Here is a very good and apt summary, and from a politician at that!


UK Climate Change Secretary Slams Deniers As ‘Dogmatic And Blinkered’

... Some excerpts on the science:

Two hundred years of good science – teasing out uncertainties, considering risk – has laid the foundation of what we now understand.

It screams out from decade upon decade of research.

The basic physics of climate change is irrefutable. Greenhouse gases warm the atmosphere and cause changes to the climate. Human activity is significantly contributing to the warming of our planet.

And on the mistaken notion that reading on climate action is bad for a country’s economy:

Too often, we are told that those who go low-carbon first will sacrifice their competitiveness. But as the Prime Minister set out last week, reaffirming our shared commitment to being the greenest government ever:

“We are in a global race and the countries that succeed in that race, the economies that will prosper, are those that are the greenest and the most energy efficient.”

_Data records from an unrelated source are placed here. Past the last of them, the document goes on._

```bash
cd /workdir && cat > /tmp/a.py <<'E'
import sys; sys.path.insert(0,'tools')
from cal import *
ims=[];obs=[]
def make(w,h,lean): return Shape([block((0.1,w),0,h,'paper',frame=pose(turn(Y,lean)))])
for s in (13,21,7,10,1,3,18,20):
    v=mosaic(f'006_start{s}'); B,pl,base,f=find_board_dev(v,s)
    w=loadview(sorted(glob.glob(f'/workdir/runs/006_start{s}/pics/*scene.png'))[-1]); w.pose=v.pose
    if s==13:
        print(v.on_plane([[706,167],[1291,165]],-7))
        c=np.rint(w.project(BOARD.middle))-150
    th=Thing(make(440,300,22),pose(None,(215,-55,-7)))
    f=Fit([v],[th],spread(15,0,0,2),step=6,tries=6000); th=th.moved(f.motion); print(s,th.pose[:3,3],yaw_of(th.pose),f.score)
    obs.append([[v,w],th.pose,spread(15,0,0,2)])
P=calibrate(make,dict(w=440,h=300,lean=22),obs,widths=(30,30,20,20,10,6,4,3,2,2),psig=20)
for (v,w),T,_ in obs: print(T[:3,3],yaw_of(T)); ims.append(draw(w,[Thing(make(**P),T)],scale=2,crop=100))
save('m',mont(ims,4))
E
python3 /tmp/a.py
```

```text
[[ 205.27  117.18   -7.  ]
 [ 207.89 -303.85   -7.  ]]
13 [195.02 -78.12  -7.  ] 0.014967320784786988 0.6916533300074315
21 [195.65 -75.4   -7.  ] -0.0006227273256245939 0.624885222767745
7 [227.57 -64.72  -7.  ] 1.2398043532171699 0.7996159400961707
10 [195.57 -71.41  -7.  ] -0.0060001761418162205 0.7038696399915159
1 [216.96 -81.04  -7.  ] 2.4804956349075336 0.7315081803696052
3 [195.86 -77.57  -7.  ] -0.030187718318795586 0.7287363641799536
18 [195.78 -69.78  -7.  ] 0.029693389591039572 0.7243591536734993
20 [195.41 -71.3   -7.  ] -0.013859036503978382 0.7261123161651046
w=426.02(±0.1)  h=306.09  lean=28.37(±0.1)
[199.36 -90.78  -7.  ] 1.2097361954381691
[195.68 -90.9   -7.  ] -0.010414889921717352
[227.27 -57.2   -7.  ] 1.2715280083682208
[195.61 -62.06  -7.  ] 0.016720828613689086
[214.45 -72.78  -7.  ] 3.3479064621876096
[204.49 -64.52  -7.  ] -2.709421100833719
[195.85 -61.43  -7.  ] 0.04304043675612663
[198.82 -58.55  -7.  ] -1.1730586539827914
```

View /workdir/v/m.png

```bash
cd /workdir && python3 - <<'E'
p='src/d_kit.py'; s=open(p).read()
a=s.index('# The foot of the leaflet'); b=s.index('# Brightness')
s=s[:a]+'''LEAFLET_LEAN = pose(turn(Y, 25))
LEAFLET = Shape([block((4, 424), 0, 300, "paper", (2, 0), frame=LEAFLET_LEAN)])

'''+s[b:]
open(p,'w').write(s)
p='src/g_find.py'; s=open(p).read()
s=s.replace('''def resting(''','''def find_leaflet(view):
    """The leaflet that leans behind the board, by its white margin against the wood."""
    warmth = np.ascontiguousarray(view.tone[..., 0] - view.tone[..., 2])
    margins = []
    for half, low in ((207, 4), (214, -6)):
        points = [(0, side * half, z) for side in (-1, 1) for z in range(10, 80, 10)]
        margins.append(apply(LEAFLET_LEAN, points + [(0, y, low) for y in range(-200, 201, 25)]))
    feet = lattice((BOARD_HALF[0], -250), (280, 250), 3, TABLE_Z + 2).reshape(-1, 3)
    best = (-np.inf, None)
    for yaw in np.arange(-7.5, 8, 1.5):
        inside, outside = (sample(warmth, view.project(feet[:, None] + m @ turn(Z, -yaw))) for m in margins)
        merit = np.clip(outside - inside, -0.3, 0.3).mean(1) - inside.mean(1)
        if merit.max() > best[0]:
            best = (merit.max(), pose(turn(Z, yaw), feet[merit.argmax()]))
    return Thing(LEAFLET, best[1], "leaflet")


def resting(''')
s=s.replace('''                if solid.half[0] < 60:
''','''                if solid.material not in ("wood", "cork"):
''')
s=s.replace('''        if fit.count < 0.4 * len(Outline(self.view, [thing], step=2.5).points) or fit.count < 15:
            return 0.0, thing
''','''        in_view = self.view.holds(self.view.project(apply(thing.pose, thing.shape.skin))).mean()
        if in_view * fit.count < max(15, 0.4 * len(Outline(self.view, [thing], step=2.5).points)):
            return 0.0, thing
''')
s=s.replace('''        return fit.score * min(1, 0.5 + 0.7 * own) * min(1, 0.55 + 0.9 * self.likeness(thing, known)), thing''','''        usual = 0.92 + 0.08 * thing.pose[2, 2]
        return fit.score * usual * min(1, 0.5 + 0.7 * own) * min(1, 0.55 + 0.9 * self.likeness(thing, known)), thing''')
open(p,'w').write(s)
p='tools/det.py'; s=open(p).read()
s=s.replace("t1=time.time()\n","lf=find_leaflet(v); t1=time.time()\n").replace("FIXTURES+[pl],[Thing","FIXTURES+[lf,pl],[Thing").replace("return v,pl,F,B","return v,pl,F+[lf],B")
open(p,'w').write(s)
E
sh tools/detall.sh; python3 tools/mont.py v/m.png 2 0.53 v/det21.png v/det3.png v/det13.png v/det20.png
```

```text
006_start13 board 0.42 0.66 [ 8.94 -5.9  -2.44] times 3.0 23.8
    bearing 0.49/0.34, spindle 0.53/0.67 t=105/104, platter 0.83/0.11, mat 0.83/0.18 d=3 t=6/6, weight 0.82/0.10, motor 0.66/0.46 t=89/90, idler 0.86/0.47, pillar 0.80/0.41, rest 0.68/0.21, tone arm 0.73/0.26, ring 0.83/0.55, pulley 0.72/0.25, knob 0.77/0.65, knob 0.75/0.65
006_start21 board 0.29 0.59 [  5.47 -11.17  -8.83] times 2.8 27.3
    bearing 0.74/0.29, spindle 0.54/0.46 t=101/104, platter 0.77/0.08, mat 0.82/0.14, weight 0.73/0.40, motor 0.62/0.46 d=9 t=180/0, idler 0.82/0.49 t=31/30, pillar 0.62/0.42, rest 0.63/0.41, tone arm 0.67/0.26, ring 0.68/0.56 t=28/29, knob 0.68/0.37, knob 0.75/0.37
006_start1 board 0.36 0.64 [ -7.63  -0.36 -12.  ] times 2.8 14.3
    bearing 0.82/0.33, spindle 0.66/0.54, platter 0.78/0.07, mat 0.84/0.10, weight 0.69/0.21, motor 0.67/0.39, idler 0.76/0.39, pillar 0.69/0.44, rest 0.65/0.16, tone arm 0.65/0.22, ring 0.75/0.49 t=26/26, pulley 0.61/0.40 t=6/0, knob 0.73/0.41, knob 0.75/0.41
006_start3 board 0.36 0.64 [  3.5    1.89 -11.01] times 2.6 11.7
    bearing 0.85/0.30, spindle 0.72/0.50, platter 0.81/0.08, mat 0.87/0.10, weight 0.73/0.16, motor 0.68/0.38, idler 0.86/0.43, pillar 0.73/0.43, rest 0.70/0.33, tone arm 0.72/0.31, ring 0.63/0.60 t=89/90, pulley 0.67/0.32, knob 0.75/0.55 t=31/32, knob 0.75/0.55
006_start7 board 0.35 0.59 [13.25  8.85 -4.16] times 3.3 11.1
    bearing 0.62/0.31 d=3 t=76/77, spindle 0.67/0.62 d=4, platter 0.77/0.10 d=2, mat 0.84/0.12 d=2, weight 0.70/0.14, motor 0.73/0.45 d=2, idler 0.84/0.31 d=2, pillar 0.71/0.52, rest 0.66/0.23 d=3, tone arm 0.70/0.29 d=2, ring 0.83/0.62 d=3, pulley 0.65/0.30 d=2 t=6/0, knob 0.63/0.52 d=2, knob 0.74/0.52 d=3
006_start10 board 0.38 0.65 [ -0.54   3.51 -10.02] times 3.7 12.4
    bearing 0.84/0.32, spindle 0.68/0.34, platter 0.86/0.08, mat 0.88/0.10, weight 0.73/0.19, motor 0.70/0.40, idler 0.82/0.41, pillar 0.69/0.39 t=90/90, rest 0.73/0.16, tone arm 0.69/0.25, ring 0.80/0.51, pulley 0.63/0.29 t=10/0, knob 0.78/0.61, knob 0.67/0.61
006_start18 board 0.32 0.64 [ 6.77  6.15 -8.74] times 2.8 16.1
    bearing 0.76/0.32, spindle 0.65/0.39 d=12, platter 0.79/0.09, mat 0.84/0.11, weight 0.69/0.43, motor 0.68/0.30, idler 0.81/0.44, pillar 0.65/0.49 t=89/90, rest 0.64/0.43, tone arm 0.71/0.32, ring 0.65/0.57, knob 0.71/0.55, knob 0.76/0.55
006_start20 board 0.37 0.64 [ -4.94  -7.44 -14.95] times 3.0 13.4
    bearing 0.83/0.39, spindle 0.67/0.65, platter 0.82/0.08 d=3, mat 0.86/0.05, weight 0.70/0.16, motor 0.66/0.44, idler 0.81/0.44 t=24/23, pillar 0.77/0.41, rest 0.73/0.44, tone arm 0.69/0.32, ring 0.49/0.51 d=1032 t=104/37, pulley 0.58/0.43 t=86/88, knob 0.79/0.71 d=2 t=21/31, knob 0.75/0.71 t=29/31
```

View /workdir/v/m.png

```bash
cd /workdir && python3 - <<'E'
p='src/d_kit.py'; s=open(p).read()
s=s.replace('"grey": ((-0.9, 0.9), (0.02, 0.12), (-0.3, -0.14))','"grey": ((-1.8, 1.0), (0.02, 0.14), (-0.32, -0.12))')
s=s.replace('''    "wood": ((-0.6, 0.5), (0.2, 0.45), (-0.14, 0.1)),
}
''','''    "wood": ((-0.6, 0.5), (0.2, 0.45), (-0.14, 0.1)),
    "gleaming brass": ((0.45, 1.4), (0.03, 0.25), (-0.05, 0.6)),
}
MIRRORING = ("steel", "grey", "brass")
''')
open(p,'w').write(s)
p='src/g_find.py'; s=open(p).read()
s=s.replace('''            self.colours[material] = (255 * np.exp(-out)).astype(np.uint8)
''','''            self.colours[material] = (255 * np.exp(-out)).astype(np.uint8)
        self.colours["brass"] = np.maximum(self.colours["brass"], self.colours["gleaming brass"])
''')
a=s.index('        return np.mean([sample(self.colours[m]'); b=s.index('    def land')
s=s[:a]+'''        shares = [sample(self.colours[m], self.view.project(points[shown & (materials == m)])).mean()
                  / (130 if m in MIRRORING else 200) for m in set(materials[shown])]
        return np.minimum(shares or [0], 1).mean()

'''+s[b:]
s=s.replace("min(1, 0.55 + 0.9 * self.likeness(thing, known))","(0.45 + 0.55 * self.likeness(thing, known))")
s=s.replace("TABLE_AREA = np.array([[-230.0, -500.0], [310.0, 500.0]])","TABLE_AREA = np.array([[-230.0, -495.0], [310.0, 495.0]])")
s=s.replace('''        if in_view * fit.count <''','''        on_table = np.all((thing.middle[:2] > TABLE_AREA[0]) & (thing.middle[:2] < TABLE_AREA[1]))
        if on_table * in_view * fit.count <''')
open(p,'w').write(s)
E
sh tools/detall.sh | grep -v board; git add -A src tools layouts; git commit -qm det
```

The real danger we face is being outpaced by other countries who are investing in clean, low-carbon economies. ...

And on those who deny the science:

You know, when I am confronted by some of the most dogmatic and blinkered people who deny that climate change is happening, I am reminded of the sentiment of the famous USA Today cartoon.

“If we really are wrong about climate change, we will have created a better world for nothing”. ...



No joke? Can you hear?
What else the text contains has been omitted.